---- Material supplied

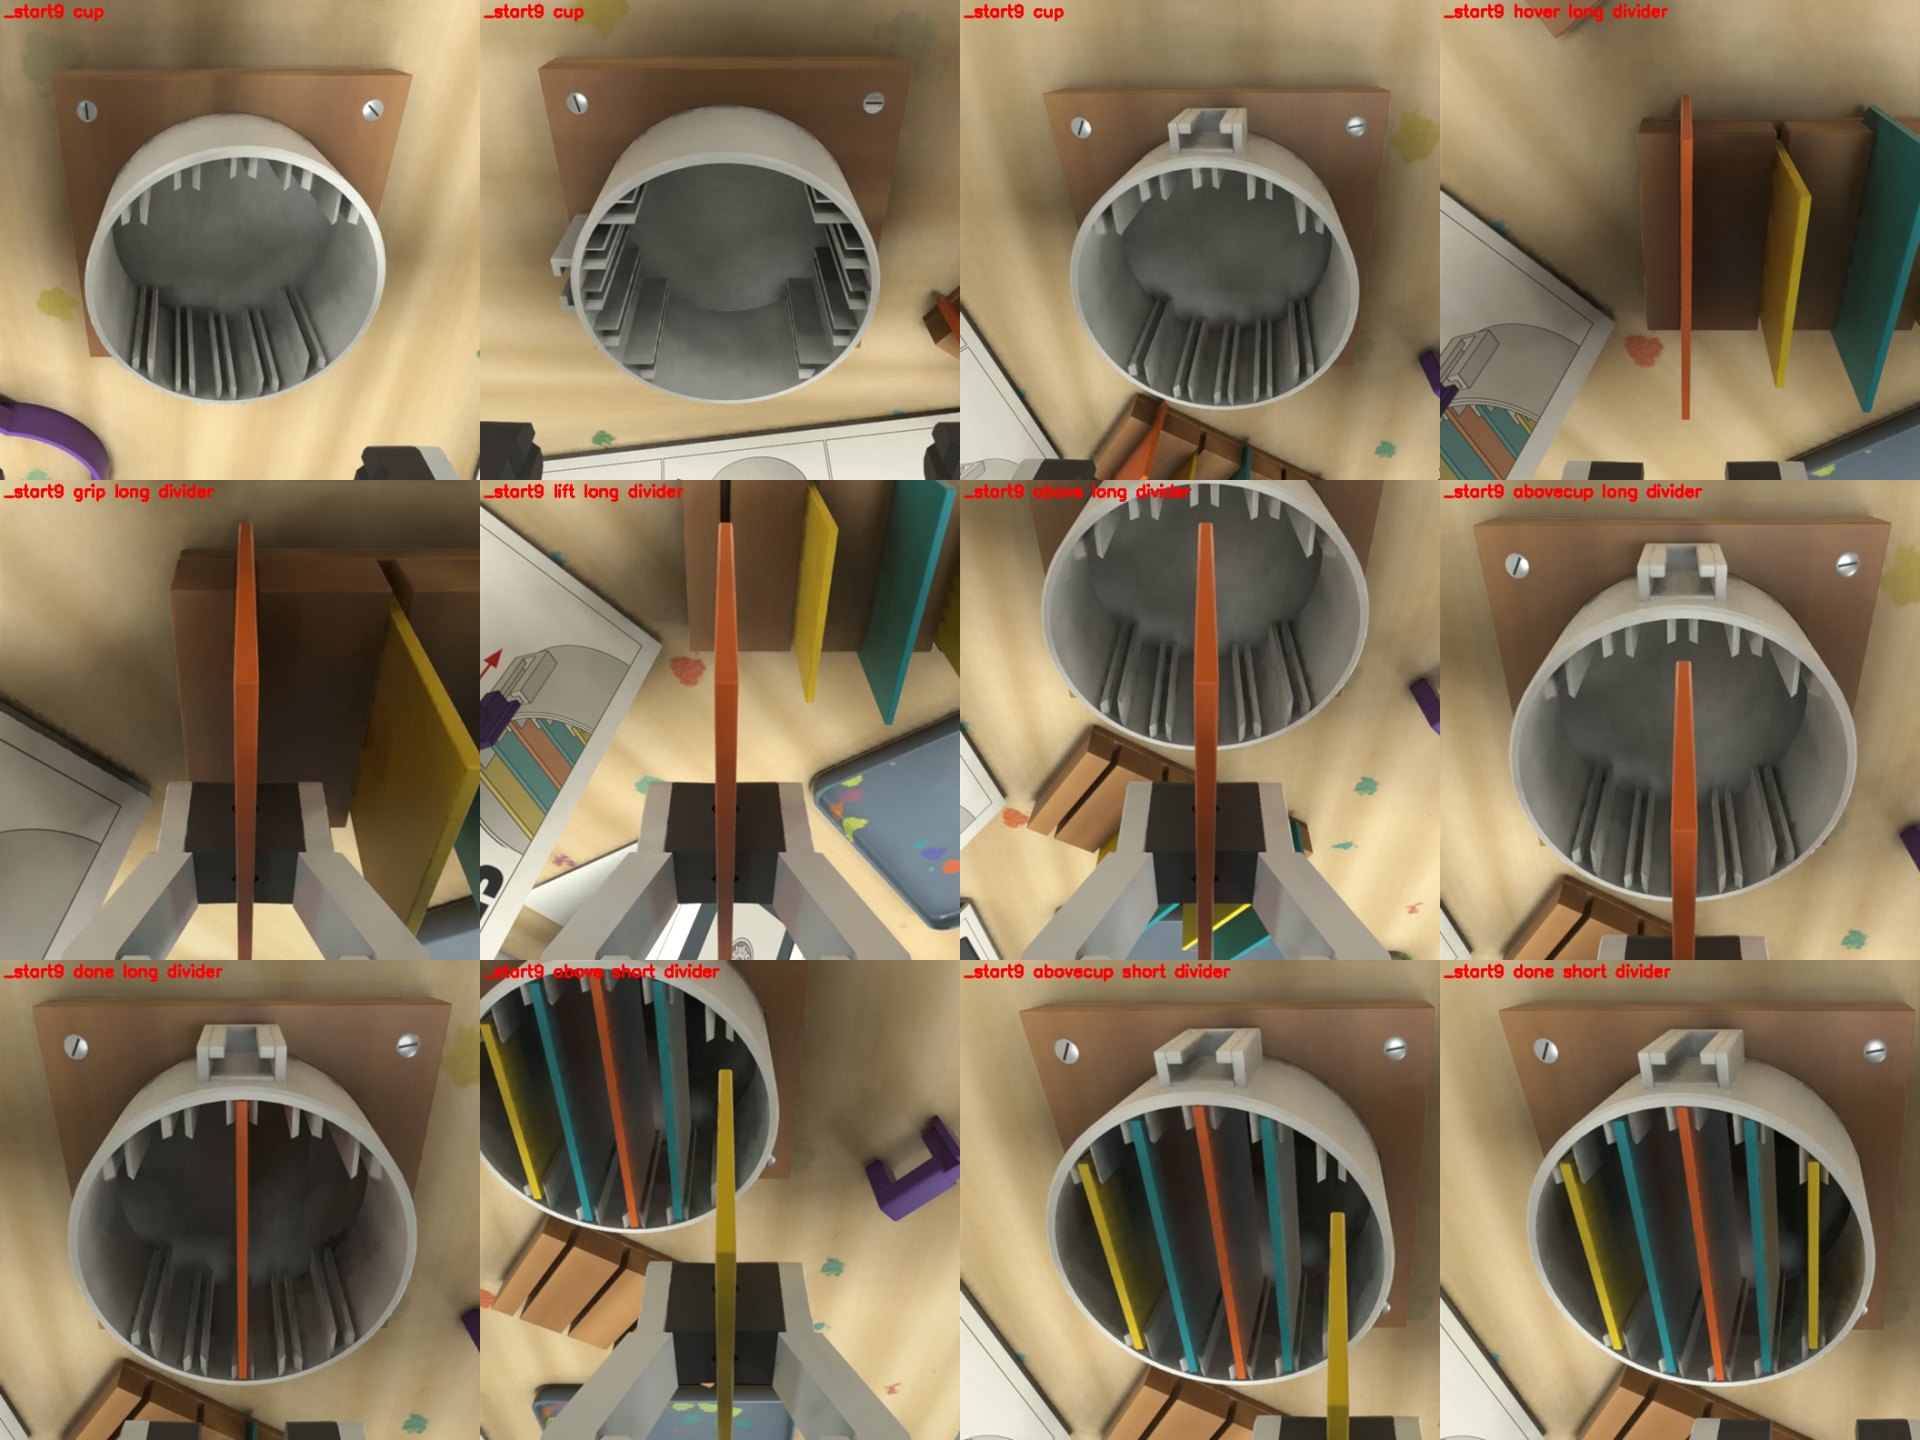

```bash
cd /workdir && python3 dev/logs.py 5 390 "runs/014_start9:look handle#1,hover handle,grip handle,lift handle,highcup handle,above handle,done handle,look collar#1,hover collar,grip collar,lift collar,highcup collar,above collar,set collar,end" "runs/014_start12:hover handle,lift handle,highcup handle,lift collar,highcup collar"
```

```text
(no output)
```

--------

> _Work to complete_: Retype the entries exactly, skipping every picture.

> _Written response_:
```bash
cd /workdir && python3 dev/logs.py 5 390 "runs/014_start9:look handle#1,hover handle,grip handle,lift handle,highcup handle,above handle,done handle,look collar#1,hover collar,grip collar,lift collar,highcup collar,above collar,set collar,end" "runs/014_start12:hover handle,lift handle,highcup handle,lift collar,highcup collar"
```

```text
(no output)
```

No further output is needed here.